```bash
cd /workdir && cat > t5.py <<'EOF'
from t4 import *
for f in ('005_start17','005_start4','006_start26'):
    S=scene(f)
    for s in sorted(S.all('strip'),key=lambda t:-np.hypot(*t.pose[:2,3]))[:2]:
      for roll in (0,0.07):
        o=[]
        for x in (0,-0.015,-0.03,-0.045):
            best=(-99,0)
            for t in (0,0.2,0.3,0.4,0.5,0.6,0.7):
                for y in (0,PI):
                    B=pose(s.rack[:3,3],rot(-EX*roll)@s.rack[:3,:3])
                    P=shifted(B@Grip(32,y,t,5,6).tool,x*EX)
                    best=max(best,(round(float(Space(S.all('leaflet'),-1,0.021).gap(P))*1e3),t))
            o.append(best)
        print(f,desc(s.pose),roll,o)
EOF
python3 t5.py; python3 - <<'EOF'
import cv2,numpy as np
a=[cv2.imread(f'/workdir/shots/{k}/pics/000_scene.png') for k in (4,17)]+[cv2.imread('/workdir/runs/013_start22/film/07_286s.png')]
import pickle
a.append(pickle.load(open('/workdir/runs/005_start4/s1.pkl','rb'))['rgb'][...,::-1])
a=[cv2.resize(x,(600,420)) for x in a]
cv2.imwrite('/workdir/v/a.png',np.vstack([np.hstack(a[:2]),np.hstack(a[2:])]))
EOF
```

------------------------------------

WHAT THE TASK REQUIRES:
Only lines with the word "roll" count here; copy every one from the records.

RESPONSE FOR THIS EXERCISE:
      for roll in (0,0.07):
                    B=pose(s.rack[:3,3],rot(-EX*roll)@s.rack[:3,:3])
        print(f,desc(s.pose),roll,o)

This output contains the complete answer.